Read Story: SEASON 1 EPISODE 420
Joslyn – Air Force One
“Mayday, mayday, mayday!” I calmly broadcast over the radio, fighting with the control stick, pulling the plane out of the steep dive. I glanced at the altimeter, 20,750 and descending, but not as fast as we had a minute ago. “This is Air Force One declaring an emergency!”
“Copy your Mayday, this is Anchorage control! What is the emergency?” It was reassuring hearing how calm the air traffic controller sounded.
“I have one dead engine, and multiple control surfaces damaged, descending through angels twenty.”
“Engine three is on fire,” Lydia reported, reaching for the flashing red knob and pulling the fire extinguisher.
“Feather three,” I ordered, my hands gripping the yoke with a death grip. My right thumb keyed the radio button on the yoke, “Air Force One; we've lost a second engine. We need a bearing to the nearest runway.”
“Copy that, Air Force One,” Anchorage control responded. “Turn to heading 47, you're 102 miles out from Anchorage.”
Shit! “We'll try to hold it in the air that long. We've achieved stable flight for the moment.”
“Copy that. Coast guard has been advised and is sending a cutter if you have to put it down in the water.”
I glanced at Lydia. “Throttle up.”
“Raider 3 to Air Force One, your plane has been swept clean of the...uh...gremlins,” one of the F-22 pilots reported. “Be advised, you are missing the port elevator and I see a lot of damage to your flaps. Good luck.”
“Thank you, Raider 3.”
Ten years of flying planes, training in simulators, and I never thought I'd actually have to worry about gremlins ripping my plane apart. If it wasn't for all my training, I would be falling apart right now. I glanced at my co-pilot, and she was as pale-faced as I felt.
I keyed up the PA, “We're heading to Anchorage for an emergency landing. It's twenty minutes out; we may be ditching in the ocean.”

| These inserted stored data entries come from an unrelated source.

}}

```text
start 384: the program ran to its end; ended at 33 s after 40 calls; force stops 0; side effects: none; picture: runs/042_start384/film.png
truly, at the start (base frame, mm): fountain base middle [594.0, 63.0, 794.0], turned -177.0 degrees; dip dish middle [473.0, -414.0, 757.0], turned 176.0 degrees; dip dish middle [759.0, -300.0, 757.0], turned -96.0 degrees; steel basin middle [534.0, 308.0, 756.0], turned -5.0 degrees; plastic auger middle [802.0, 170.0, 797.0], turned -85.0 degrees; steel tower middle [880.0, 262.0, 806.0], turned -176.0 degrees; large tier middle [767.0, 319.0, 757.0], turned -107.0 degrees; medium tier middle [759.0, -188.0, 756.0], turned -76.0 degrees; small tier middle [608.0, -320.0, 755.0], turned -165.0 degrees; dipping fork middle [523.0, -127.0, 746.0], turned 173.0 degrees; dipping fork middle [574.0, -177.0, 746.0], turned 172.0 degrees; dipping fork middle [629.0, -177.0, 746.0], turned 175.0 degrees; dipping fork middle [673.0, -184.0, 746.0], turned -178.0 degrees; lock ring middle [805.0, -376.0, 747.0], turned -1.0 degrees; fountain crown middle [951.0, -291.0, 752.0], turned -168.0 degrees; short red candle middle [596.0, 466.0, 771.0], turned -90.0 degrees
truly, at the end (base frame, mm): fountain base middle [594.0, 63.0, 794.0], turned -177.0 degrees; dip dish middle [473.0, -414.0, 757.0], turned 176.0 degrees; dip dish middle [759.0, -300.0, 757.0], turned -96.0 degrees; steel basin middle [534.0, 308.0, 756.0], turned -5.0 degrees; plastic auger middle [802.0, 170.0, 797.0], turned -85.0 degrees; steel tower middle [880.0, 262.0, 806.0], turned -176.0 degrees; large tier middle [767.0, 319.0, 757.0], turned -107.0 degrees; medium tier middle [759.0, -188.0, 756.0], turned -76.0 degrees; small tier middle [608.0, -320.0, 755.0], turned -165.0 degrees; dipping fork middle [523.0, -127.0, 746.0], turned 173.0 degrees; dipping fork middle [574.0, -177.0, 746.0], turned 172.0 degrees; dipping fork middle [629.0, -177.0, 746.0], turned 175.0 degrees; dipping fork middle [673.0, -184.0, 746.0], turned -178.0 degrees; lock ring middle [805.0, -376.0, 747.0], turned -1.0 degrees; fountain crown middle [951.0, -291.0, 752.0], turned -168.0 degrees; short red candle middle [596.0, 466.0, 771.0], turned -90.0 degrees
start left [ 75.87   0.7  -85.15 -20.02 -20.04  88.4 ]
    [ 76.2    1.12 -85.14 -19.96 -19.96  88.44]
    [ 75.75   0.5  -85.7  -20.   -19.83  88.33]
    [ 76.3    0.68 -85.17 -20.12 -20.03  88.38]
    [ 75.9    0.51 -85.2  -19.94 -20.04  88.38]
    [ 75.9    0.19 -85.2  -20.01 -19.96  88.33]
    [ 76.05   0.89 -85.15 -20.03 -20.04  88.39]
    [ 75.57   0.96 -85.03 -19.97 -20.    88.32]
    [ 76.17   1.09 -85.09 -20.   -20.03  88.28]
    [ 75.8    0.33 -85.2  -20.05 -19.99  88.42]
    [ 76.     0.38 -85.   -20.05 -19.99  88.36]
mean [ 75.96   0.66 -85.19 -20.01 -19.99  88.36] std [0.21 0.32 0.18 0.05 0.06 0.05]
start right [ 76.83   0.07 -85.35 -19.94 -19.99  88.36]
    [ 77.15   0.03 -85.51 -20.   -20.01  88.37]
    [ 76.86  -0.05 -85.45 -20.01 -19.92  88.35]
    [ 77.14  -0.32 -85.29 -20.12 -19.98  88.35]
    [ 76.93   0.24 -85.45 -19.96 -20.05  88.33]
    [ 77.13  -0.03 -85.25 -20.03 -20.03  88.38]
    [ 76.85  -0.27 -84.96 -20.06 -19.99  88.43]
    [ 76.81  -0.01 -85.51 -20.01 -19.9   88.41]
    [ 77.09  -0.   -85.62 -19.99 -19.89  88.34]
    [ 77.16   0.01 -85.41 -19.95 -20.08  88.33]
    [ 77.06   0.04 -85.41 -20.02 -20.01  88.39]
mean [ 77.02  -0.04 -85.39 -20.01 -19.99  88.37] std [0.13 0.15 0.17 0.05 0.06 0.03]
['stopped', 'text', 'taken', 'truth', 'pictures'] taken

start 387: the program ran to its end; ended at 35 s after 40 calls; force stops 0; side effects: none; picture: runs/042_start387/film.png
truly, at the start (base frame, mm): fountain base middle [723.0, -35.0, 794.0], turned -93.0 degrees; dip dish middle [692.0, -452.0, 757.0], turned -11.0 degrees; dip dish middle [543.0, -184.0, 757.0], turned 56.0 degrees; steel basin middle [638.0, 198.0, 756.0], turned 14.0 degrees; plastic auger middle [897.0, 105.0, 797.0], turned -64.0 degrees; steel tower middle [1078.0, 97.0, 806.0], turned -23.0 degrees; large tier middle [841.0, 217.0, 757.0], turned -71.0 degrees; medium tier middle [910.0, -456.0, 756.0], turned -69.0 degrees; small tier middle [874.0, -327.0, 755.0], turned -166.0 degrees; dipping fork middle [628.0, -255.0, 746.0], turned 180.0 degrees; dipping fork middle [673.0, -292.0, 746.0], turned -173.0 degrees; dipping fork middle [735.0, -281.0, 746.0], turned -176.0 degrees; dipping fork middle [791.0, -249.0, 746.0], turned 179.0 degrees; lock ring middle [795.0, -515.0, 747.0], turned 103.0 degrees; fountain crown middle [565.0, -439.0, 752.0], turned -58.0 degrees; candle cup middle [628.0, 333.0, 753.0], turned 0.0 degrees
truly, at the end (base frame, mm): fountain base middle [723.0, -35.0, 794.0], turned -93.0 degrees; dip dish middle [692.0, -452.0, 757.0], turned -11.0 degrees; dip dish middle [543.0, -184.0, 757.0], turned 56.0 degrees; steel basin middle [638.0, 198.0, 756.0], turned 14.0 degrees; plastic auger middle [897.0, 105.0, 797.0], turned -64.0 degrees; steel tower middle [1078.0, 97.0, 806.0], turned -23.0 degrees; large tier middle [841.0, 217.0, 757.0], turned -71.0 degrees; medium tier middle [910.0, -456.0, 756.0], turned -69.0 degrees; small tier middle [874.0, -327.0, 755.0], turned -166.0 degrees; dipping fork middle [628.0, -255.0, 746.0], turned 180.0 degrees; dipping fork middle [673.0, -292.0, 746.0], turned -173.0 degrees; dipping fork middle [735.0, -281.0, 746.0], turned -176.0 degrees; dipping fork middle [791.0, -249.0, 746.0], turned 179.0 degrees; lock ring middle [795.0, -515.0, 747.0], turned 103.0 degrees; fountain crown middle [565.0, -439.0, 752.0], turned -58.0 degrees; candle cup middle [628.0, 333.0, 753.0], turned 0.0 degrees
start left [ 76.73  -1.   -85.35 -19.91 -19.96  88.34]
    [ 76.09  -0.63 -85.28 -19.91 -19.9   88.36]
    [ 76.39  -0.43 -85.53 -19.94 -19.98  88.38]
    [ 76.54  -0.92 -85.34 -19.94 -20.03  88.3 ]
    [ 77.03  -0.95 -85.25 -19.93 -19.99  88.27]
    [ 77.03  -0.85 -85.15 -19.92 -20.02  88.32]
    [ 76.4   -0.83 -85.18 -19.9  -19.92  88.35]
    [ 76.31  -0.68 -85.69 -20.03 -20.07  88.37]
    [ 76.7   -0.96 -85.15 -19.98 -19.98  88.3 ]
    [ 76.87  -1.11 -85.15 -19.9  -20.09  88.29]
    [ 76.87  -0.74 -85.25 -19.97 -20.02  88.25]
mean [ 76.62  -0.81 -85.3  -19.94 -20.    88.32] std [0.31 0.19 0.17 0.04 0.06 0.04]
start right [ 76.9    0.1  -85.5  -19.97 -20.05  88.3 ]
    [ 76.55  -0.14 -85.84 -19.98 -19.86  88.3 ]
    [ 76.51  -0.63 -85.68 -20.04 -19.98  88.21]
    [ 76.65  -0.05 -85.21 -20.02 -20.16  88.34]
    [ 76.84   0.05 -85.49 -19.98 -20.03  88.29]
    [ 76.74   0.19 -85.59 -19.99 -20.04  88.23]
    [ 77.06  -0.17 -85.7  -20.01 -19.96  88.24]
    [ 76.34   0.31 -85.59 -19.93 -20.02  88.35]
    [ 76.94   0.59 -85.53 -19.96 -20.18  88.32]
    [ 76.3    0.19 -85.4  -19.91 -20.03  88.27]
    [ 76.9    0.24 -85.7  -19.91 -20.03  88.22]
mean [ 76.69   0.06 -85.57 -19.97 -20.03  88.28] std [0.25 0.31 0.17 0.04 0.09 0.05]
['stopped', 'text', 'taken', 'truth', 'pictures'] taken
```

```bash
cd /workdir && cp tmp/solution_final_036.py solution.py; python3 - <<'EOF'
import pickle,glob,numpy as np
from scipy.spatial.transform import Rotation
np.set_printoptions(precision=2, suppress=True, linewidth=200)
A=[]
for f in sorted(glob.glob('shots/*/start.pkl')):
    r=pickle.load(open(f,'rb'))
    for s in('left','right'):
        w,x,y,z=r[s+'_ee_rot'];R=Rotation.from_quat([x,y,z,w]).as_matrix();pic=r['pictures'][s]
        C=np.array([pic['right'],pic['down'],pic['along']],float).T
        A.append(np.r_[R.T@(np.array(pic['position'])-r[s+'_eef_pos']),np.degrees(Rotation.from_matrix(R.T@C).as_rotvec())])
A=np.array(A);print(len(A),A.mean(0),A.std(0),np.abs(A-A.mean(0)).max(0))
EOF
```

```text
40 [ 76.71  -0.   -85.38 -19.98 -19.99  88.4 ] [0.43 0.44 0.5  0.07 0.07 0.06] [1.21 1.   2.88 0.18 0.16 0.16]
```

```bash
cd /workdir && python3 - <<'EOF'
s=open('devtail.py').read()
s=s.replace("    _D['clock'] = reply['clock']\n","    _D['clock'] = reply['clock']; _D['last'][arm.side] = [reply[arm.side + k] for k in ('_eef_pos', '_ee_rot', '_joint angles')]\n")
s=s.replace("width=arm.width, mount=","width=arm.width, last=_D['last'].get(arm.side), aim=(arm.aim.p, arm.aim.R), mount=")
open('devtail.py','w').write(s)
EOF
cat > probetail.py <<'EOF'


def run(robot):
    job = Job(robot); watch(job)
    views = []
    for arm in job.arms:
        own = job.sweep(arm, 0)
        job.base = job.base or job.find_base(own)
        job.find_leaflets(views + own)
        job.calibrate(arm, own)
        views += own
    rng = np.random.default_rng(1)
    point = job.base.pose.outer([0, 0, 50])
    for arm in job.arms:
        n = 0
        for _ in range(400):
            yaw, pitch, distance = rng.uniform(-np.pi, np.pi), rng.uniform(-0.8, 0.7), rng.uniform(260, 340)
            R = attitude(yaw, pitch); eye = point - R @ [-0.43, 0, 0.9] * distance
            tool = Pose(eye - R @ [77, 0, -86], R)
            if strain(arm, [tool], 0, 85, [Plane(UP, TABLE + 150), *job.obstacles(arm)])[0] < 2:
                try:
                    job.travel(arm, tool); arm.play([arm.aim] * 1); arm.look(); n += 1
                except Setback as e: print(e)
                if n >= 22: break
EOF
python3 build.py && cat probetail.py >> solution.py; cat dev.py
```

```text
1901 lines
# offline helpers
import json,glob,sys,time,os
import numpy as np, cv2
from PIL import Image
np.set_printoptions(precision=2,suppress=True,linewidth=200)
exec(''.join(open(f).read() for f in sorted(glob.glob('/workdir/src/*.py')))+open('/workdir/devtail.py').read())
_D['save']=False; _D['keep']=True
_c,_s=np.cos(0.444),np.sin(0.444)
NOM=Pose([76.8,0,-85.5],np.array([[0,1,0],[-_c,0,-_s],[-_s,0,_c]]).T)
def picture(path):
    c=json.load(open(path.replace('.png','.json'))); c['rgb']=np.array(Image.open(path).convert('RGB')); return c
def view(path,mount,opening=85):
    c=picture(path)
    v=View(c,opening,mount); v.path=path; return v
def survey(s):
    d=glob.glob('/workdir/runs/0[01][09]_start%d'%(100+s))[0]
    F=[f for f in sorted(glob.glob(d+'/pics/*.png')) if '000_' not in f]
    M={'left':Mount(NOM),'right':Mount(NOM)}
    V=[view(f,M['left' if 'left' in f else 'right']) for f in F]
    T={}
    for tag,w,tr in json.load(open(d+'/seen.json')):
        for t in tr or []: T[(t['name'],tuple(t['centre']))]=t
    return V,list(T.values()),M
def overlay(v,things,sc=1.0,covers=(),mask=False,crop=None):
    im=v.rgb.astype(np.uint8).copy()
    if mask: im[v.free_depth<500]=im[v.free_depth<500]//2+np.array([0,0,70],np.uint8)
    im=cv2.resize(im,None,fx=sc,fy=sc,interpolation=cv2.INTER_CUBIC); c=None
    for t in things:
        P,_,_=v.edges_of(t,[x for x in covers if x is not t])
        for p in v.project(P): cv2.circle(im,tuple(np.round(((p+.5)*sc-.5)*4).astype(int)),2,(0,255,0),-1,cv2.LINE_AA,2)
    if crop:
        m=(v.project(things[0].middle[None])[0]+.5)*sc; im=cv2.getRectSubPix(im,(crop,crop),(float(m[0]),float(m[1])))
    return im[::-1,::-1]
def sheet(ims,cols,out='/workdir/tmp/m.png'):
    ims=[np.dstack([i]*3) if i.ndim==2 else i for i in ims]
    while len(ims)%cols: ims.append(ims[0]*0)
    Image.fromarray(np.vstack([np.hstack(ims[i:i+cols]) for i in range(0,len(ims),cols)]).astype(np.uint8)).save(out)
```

Things went relatively smooth for the next ten minutes. My heart never once stopped hammering as my eyes kept checking the PFD and EICAS panels every second. I had the yoke in a death grip, fighting to keep the plane leveled. There was a loud, shuddering clunk and then the warning lights started flashing—fire in engine one. Lydia quickly pulled the fire extinguisher and feathered the engine. I couldn't take my hands off the yoke, or we'd pitch down into the ocean.
The last engine whined, damaged by those fucking gremlins, and we slowed down. The whine seemed to grow worse and worse; the intake fan blades must have been damaged. Maybe a piece of the wing had been sucked inside. Ahead, the coast of Alaska grew larger and larger, the Alaska Range towering beyond, white and gray above the green forest. We crossed over land, coming closer and closer to safety.
Engine four gave one last, loud whine, then went silent. The only sound in the cockpit were the many warning alarms. “Are we gliding?” Lydia asked.
“Yes. Pitch for glide,” I ordered.
Lydia reached for the hydraulic controls and extended the flaps, maximizing our wing surface as we glided in. It was all up to inertia now. If we had enough air speed we could make it to the airport. Our altitude started dropping faster.
“There's the airport,” Lydia reported.
I keyed the radio, “Air Force One to Anchorage Tower.”
“We see you, Air Force One,” the tower controller radioed. “You're coming in a little shallow. Recommended you throttle up a bit.”
“We are deadstick, Anchorage.” No engines, no power.
“Well...uh...good luck, Air Force One.”
“Gear down.”
The ground was rushing up fast. The calm, monotone computer's voice announced our Above Ground Level: “500. 400. 300. 200.”
I glanced at the PFD; our airspeed was 173 knots. Too fast; a rough landing. Since we were coming in shallow, I wasn't sure if we were going to land on the runway, or in the grass before it, so I couldn't afford to slow down. “Assume brace position,” I ordered through the PA.
“100. 50. 40.”
I flared the plane and we touched down hard, the yoke jerking in my grasp. We both started flipping the air brakes, and I pushed on the break pedal. The plane squealed across the runway, the terminal growing larger and larger. We weren't slowing down enough; we didn't have the engines, so there were no reverse thrusters to help slow us down. And the end of the runway was coming up fast.
A loud, metallic, shearing sound shivered through the fuselage; the plane lurched suddenly to the left, off the runway. The plane's wheels hit the dirt, and the front landing gear folded. The nose dropped, and pushed into the ground. Clods of dirt and grass flew up like the bow wave of a ship, and we came to a shuddering stop.
“I think we're alive,” Lydia breathed. She looked out her window. “Holy shit! Half the right wing sheared off.”
I swallowed. That's why we lurched left, only the left wing had been providing drag. If the wing had failed while we were still airborne, we would all have died. I let go of the yoke and my hands shook as I massaged my palms. Off in the distance sirens blared, rescue coming.